Timmy

Timmy

This is Timmy. I met him in front of a church, somewhere near 38th st. and Park Ave. I don’t have a clue what the church is called. I remembered this church from a photo I took a long time ago with a plastic toy 35mm camera. It was of a statue of Jesus with vines climbing dramatically up the wall behind it. The statue is behind bars that I can squeeze my shot through and I took the same exact shot I did last time. I looked at the preview of it on my LCD….and…it was really boring…why did I do that? I have no idea.
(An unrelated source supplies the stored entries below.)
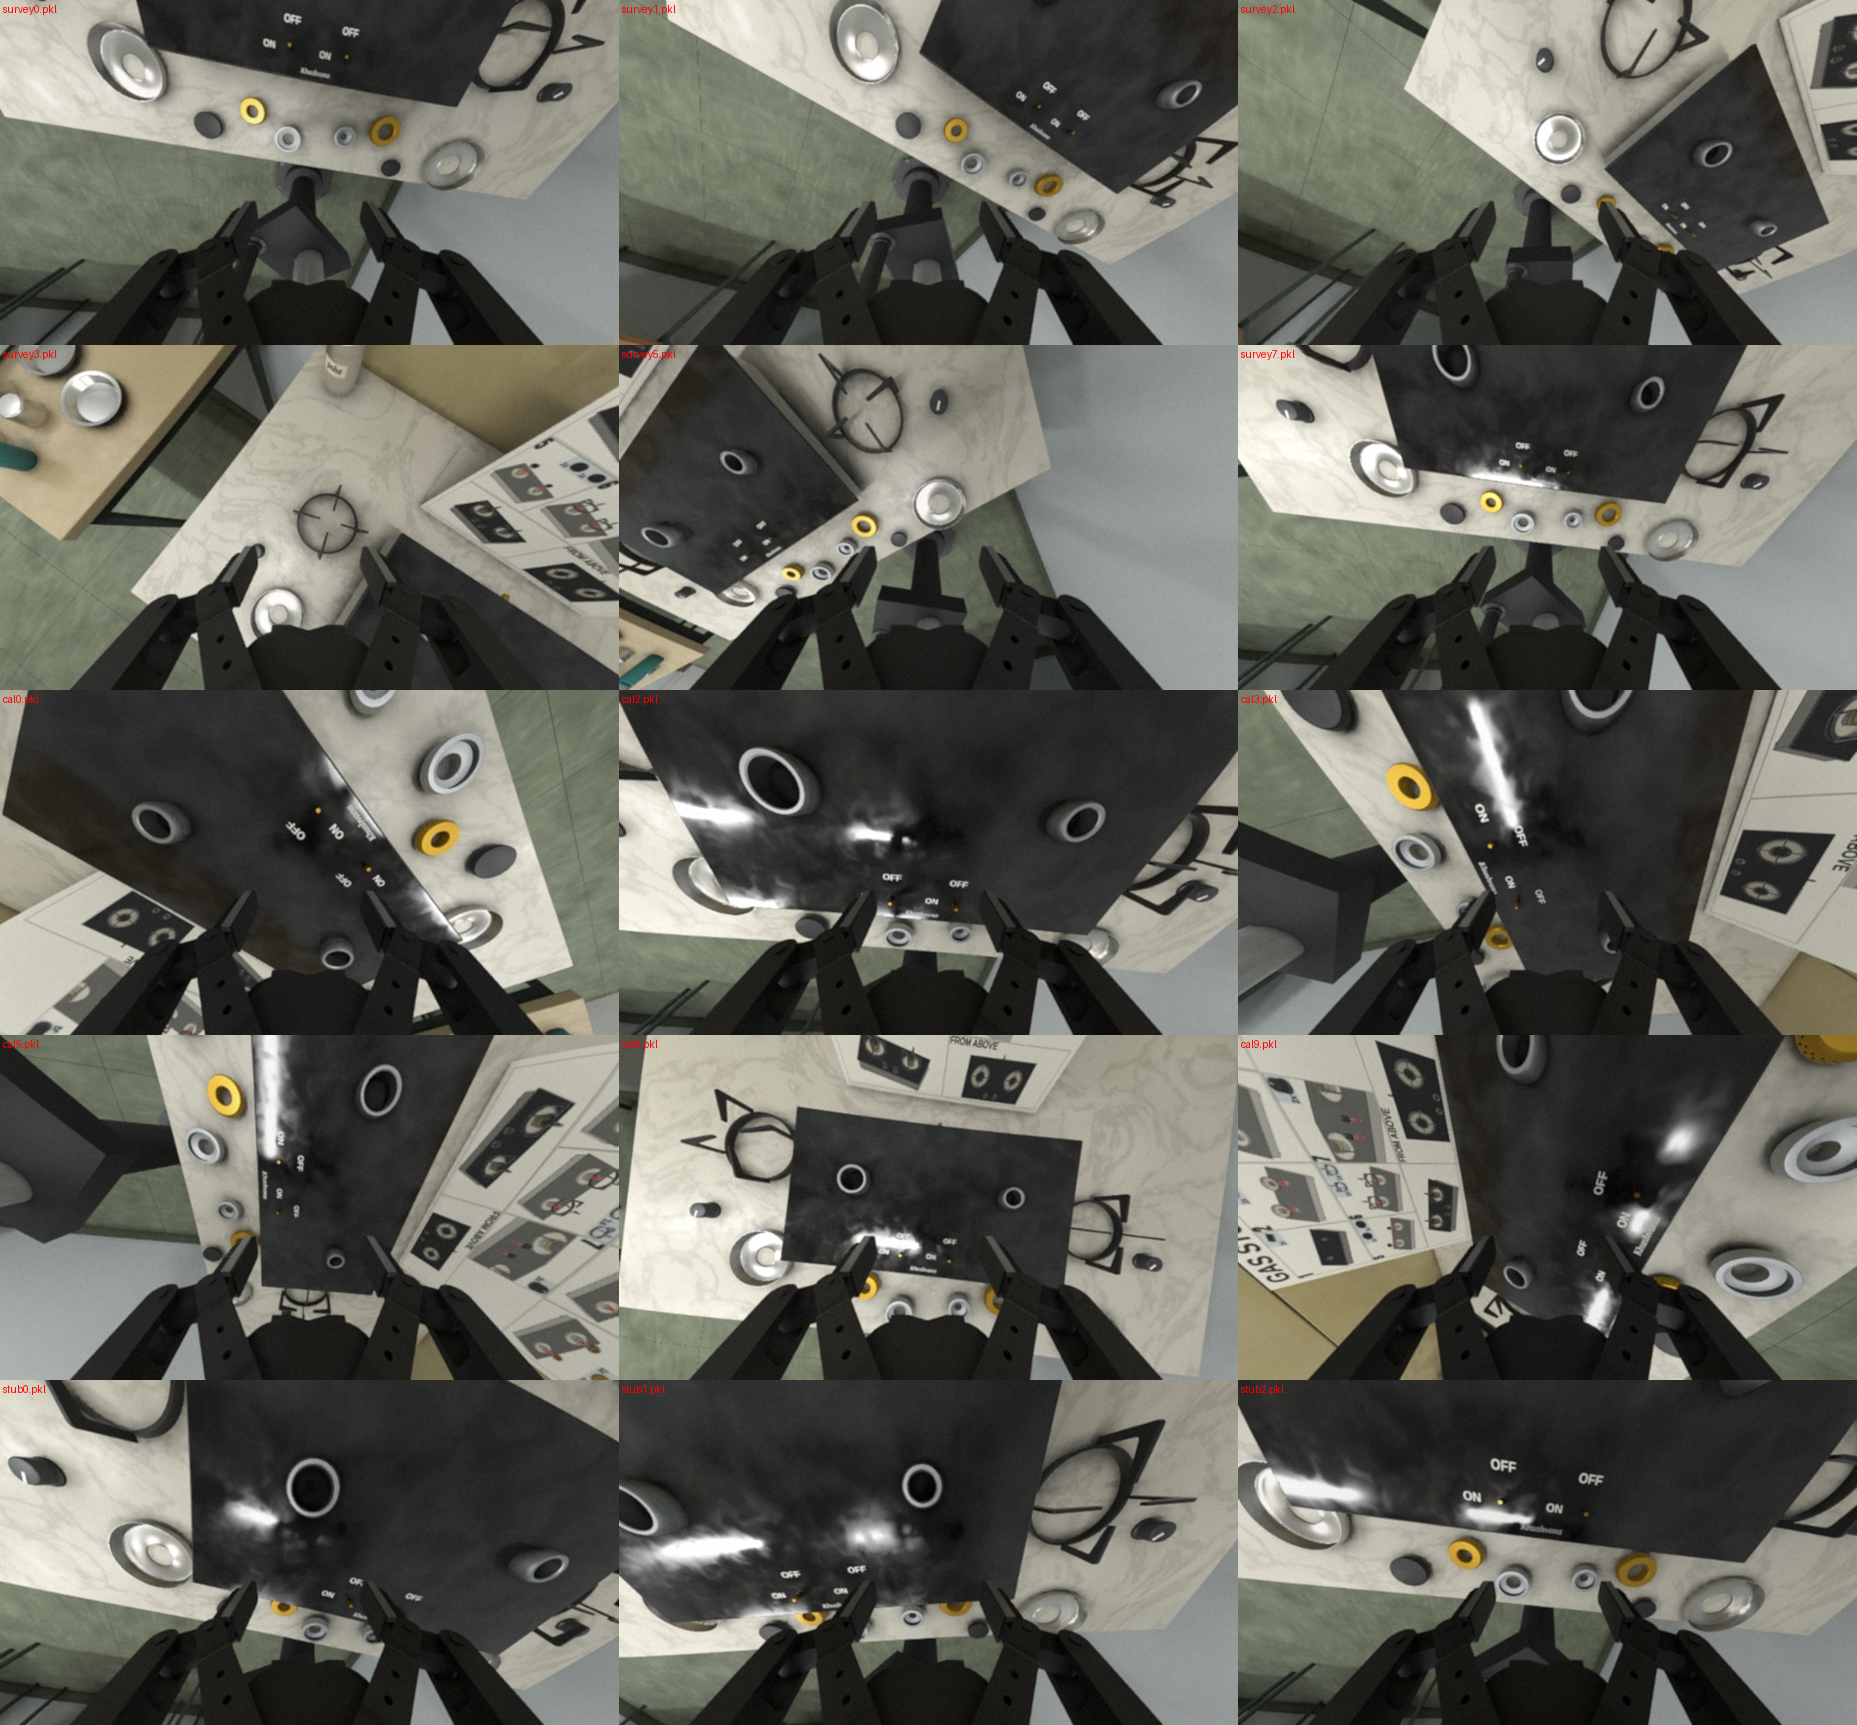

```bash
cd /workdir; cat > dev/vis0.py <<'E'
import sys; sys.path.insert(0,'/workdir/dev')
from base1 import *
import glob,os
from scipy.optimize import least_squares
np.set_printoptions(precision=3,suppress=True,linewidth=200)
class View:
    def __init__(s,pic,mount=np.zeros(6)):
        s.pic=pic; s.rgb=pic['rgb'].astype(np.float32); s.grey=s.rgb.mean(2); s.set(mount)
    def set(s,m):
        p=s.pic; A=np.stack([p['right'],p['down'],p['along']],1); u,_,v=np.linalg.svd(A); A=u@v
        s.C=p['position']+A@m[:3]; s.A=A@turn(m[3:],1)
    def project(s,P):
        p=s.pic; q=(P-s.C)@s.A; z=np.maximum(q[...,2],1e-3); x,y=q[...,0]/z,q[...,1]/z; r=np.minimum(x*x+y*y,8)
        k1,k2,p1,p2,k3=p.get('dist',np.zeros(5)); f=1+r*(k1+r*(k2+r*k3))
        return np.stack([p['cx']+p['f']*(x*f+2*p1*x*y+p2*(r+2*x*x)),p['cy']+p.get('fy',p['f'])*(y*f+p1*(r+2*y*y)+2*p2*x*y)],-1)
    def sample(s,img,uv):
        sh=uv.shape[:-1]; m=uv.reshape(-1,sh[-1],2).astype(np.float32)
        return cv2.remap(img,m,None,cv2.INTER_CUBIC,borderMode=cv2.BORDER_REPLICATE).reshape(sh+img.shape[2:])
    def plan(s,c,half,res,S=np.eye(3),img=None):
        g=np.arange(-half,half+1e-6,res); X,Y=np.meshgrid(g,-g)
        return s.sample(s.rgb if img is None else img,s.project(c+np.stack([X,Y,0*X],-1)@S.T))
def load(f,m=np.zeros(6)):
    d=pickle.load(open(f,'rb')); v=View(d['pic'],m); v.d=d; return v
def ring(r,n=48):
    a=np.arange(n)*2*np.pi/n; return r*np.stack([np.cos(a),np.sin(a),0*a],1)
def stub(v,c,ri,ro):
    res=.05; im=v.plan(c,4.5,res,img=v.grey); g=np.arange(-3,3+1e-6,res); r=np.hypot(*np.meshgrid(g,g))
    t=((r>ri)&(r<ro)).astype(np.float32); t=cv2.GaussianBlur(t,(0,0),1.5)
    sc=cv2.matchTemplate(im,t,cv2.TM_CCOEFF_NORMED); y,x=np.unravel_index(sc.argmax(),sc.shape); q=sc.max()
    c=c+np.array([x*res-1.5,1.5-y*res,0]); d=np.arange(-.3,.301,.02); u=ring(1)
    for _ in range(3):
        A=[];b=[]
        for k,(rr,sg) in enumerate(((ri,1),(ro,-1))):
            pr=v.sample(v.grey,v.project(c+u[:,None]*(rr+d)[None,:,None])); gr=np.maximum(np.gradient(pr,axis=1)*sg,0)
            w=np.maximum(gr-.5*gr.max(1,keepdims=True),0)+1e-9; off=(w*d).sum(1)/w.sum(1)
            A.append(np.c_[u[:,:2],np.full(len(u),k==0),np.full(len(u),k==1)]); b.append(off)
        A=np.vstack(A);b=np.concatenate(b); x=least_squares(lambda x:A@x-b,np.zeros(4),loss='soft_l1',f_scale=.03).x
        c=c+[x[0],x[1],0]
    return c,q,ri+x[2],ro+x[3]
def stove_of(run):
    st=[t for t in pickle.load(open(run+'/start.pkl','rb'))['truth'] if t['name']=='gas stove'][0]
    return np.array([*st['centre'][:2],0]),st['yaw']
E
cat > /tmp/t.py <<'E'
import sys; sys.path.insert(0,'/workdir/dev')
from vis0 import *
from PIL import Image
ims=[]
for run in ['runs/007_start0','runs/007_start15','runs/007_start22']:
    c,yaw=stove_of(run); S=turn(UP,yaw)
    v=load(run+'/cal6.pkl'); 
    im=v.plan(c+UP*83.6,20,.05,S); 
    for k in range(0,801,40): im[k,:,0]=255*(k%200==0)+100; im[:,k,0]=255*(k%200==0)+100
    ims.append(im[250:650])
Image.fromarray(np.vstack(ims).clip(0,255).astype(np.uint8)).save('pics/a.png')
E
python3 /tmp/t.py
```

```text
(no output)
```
But then as I’m standing there puzzled by myself, this guy calls out to me. “Hey you know you can help yourself right in.” I respond, “No I’m alright, I’m not too into it.”
He looks at the camera in my hand and says, “You want to take a picture of me?”
“Really? Actually I would love that, thank you!”
*snap**snap*snap*
I shuffle through my pockets and fish out two dollars for him. He kindly accepts it and starts to explain to me that he is an Iraq Veteran. Standing up he reaches in his back pocket for his wallet and shows me this Veteran card of some sort. I don’t have a clue if it’s authentic but by the looks of the inside of his wallet it seems like his life might be a bit chaotic or maybe just not very organized. It was filled with numbers, notes, cards, scraps, pictures, but no money. He starts to explain to me that he recently was diagnosed with prostate cancer. The doctor also said that his liver can’t survive another drop of alcohol. A scar in his liver is in need of a biopsy and he can get that looked at if he can get up north to a different shelter. He needs $20 to move his stuff from his current shelter to the new one.
I saw an honest man but wasn’t sure. There’s no way of being sure. But I thought I saw an honest man. Why? I don’t know…. His clothes were clean and warm winter sportswear. He has a cellphone “they” gave him. (What organization “they” is, I have no idea) Maybe I saw that he is accepting help. That he is SEEKING help.  That’s a bold step for people facing addiction to have to take. To face yourself and accept the fact that you are an addict and you need help.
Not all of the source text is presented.